Mittlerweile bekennen sich viele der einst aalglatten Influencer zum Individualismus, brechen mit alten Mustern und besinnen sich bei ihrer Tätigkeit auf mehr Realitätsnähe, wie die Australierien Essena O’Neill, die im vergangenen Herbst die Inszenierung in den sozialen Medien kritisierte. Und doch finden wir sie noch zuhauf: die strahlend schönen Figuren, die schneeweissen Schlafzimmer und Pinterest-Küchen in der Qualität eines Hochglanzmagazins. Ich bin selbst eine, die auf Kritik an dieser Inszenierung meist gleichgültig reagiert. Was kümmert es mich, wenn Menschen ihre schönste Seite nach aussen kehren und ihr Glück präsentieren? Die digitale Welt gehört zu unserem Leben dazu, wir teilen, wir machen uns öffentlich und selbstverständlich am liebsten in unserer vorzeigbarsten Form. Anders aber bei der Inszenierung des Mutterglücks, hier geraten Frauen oft unter Druck. Was einem beim Frühstücksschälchen oder der Wahl der Bettwäsche noch schnurzegal ist, wird beim Handling der Kinder zum Unsicherheitsfaktor. Denn im Netz finden sich massenweise Supermamis, die augenscheinlich alles richtig machen und dies ausschliesslich mit ganz viel Stil.
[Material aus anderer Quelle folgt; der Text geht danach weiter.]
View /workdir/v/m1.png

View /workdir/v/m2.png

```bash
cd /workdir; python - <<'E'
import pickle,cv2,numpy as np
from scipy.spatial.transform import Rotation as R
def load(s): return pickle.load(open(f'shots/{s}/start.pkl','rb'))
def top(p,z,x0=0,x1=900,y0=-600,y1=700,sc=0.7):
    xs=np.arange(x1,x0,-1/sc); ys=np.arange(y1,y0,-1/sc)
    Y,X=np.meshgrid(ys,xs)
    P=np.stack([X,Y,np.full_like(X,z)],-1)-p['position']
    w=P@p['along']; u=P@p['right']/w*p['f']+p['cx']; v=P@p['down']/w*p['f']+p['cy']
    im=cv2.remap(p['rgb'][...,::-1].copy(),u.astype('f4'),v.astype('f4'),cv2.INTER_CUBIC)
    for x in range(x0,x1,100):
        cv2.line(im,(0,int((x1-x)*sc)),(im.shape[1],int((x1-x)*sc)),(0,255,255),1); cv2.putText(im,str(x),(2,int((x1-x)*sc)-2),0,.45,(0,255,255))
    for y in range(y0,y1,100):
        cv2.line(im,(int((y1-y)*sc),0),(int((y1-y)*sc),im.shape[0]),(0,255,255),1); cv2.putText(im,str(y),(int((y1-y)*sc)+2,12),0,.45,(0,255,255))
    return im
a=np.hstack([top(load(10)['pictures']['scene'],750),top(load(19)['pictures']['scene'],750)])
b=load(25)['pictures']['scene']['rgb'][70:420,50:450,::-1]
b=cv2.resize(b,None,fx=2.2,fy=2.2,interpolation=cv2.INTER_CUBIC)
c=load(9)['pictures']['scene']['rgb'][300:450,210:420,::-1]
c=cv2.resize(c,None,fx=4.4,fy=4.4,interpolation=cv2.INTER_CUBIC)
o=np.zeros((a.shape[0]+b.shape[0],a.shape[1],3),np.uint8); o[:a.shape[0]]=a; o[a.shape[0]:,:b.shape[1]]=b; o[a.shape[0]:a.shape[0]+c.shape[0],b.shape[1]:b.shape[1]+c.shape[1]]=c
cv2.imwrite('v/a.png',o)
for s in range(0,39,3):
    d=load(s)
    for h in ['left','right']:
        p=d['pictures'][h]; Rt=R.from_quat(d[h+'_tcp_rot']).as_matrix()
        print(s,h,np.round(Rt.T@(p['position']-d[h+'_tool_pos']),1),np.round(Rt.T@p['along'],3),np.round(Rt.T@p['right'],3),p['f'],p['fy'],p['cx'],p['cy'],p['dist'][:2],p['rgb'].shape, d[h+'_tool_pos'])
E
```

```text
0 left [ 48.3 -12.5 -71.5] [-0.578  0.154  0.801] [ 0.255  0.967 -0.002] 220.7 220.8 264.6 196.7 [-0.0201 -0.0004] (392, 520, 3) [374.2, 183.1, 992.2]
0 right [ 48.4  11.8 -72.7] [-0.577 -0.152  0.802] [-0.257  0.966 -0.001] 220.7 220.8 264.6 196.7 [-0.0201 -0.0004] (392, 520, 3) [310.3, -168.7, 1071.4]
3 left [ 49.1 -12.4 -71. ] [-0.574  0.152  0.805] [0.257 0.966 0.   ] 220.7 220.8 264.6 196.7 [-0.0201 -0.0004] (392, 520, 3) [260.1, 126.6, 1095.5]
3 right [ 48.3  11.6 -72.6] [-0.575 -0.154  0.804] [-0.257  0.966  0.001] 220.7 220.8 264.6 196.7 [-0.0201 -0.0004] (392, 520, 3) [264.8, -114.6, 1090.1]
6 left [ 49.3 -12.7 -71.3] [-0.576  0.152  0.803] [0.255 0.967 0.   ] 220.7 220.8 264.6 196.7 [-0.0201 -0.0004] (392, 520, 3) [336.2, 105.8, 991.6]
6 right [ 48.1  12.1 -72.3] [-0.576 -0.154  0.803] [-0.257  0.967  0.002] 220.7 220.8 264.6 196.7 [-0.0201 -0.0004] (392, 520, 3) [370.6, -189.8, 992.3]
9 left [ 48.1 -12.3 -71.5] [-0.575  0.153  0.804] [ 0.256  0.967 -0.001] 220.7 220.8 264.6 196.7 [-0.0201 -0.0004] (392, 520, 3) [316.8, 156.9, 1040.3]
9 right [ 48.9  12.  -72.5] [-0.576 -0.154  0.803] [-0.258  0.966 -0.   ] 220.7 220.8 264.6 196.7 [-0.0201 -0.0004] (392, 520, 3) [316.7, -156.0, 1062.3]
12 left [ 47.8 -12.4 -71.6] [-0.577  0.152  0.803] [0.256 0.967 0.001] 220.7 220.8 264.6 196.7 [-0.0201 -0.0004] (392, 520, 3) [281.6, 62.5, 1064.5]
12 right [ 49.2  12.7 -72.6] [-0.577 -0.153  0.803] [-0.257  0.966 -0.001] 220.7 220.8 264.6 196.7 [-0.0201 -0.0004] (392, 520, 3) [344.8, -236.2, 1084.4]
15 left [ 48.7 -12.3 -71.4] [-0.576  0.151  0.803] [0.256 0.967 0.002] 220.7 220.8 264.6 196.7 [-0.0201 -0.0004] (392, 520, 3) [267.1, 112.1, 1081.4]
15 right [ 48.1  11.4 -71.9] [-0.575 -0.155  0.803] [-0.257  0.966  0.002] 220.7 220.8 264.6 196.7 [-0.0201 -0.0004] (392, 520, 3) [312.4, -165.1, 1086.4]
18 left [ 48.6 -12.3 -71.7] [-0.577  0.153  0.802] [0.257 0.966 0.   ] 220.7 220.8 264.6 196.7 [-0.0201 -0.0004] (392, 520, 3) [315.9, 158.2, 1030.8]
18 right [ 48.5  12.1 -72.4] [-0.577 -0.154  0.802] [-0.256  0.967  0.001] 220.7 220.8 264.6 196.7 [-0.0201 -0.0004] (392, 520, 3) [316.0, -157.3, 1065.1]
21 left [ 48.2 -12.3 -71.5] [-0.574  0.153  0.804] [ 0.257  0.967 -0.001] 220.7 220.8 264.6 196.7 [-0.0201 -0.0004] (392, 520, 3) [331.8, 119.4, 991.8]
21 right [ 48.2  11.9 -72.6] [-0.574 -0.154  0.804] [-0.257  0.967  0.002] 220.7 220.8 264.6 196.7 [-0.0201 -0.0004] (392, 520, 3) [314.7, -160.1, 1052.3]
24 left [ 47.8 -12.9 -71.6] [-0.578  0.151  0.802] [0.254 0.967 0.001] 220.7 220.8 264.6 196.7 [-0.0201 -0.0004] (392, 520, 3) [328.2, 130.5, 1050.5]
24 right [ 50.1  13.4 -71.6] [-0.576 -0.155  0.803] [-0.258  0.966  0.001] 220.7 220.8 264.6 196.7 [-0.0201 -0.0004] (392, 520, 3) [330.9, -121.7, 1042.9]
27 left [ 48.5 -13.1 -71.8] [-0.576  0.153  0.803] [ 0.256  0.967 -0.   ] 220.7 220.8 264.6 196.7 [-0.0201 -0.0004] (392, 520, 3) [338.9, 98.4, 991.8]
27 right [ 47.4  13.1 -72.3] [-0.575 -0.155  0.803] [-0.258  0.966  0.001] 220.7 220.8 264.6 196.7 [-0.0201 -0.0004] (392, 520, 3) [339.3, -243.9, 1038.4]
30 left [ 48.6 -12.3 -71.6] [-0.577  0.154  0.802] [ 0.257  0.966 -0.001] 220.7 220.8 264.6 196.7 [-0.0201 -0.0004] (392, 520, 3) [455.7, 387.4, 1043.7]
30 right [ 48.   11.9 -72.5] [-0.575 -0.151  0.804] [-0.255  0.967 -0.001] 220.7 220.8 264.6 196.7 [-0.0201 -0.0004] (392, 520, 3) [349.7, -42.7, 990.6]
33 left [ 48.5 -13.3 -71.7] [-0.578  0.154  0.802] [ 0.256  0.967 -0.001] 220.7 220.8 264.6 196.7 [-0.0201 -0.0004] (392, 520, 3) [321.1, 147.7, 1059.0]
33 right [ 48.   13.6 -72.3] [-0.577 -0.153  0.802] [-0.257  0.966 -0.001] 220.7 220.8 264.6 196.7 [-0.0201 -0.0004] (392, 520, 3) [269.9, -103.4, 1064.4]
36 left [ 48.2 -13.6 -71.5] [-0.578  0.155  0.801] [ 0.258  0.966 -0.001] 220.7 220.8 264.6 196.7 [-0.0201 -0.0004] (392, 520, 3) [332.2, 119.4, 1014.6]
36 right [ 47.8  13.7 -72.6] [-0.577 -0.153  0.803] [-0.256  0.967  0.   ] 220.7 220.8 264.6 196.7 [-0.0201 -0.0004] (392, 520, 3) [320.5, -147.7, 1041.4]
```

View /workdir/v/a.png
Bloggerin und Mutter Rachel Parcell vom Blog Pink Peonies beispielsweise zelebriert auf ihrem Instagram-Account mit 931’000 Followern ebendiese strahlend schöne Welt. Damit ist sie eine von vielen. Dass das hinter der Kamera oft nicht mehr so perfekt aussieht, wissen wir im Grunde alle. Doch manchmal tut es gut, dies auch am lebenden Objekt zu beobachten. Dank Ehemann Drew Parcell ist das möglich. Dieser unterhält ebenfalls einen öffentlichen Instagram-Account, auf dem er seinen rund 27’700 Fans schonungslos ehrlich und gerade deshalb so sympathisch ein anderes Bild des Familienlebens zeichnet – der Hund voller Schmutz, die Frau zerzaust zwischen knittrigen Leintüchern und die Kinder gänzlich ohne Filter und inszenierter Kulisse – wenn auch auf weissem Marmor platziert. Nun könnte man meinen, dass er seiner Frau mit diesen Fotos die mühevoll inszenierte Arbeit zunichtemacht, gar ihre Follower verwirrt oder ihrem aufgebauten Image schadet, doch statt sich an den Aufnahmen zu stören, verlinkt Rachel Parcell ihn auf vielen ihrer Fotos und weist bewusst auf seinen Account hin. Sicher kein schlechter Schachzug, denn gerade mit diesem Kontrast schafft der Ehemann eine wohltuende Normalität und bietet köstliche Unterhaltung. Und das macht die kleine Familie noch liebenswerter. Ich habe mich jedenfalls noch lange nicht sattgesehen – besonders an seinen Bildern.